Colloidal unimolecular polymer (CUP) particles are spheroidal nano-scale and 3–9 nm that can be easily designed and controlled. The formation of CUP involves simple synthesis and water reduction. These nanoparticles have charged hydrophilic groups on the surface and are surrounded by a layer of surface water that does not freeze until very low temperature. CUPs have very high surface area per gram, which gives them a high nonfreezing water content. The CUP system is free of surfactant and has zero VOC, exhibiting great potential for coatings applications. The amount and thickness of the surface water were determined by differential scanning calorimetry (DSC) using the heat of fusion. The solution density and knowledge of the resin density and the composition of the CUP solution were used to determine the density of surface water.

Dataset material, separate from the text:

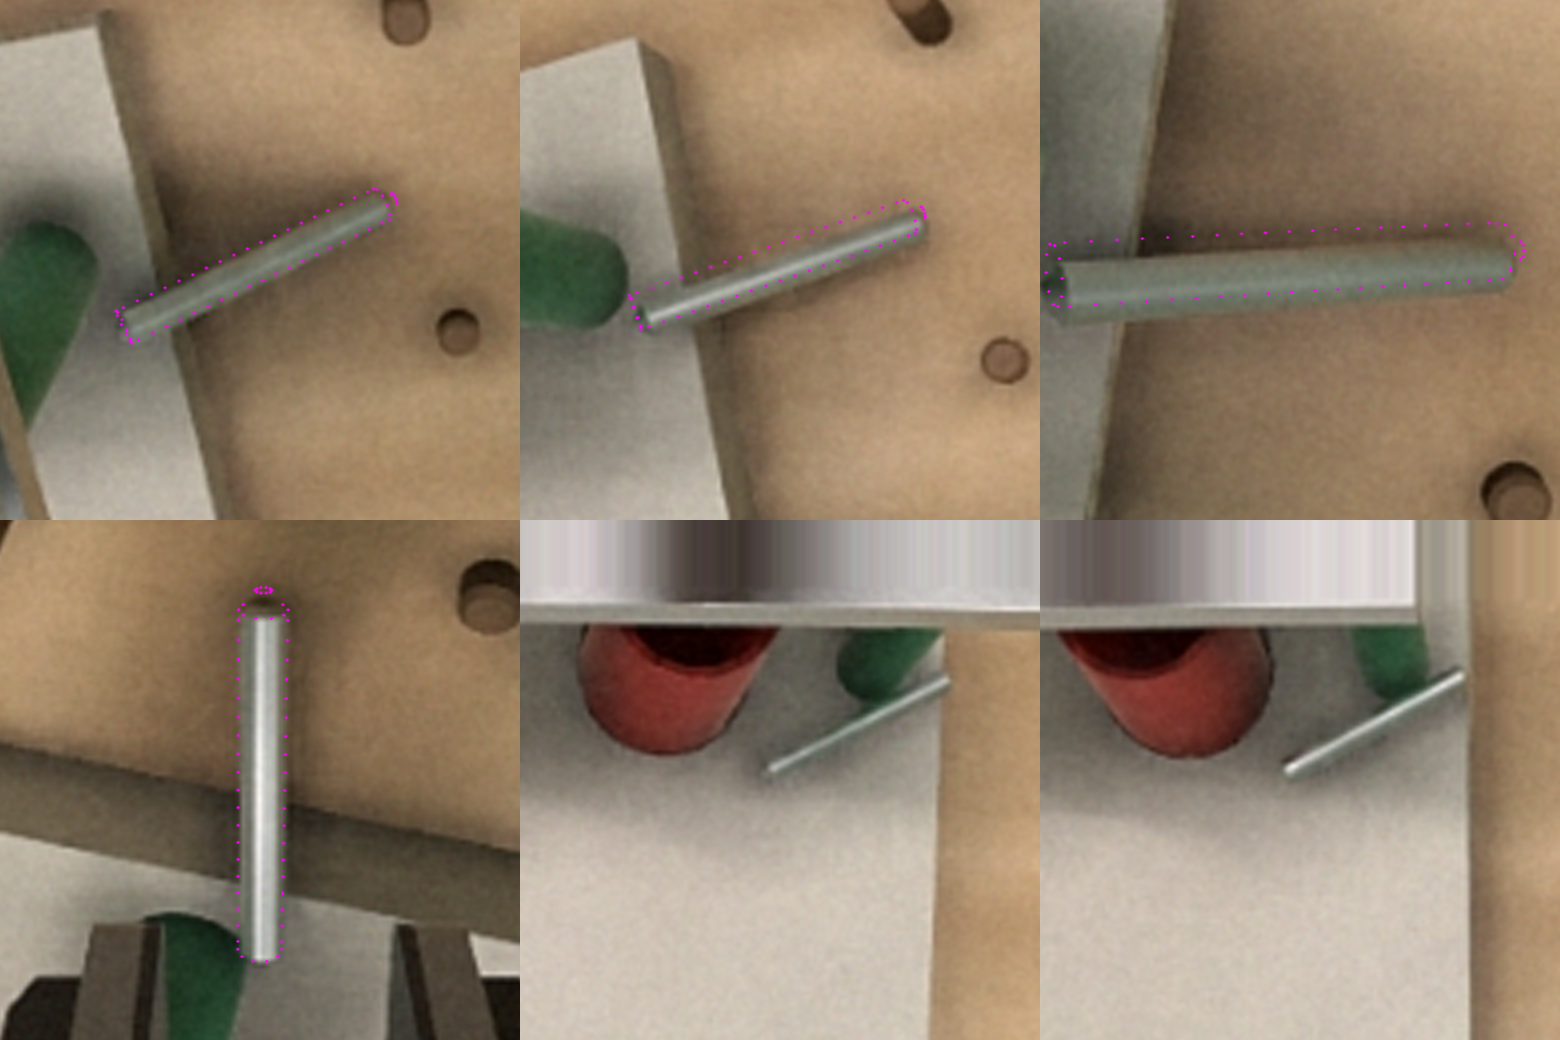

The evaporation rate of free water and surface water in CUP solutions were investigated by thermogravimetric analysis (TGA) and showed the effect of CUP on the evaporation rate. CUP as an additive to give freeze thaw stability, wet edge retention and open time improvements were explored. Excellent performance in freeze thaw, wet edge time improvement and more open time was found. The CUP system offers an excellent alternative to form zero VOC waterborne coatings.

胶体单分子聚合物（CUP）颗粒为球形纳米级且3–9 nm，可以轻松设计和控制。CUP的形成涉及简单的合成和减水。这些纳米粒子在表面上带有带电的亲水基团，并被一层表面水包围，直到极低的温度，表面水才会冻结。CUP具有非常高的每克表面积，这使其具有很高的非冻结水含量。CUP系统不含表面活性剂，VOC为零，在涂料应用中显示出巨大的潜力。利用熔融热通过差示扫描量热法（DSC）确定表面水的量和厚度。使用溶液密度以及对树脂密度和CUP溶液组成的了解来确定地表水的密度。通过热重分析（TGA）研究了CUP溶液中游离水和地表水的蒸发速率，并显示了CUP对蒸发速率的影响。探索了将CUP作为添加剂以提供冻融稳定性，湿边缘保持力和开放时间的改进方法。发现了优异的冻融性能，改善的湿边缘时间和更多的开放时间。CUP系统是形成零VOC水性涂料的绝佳选择。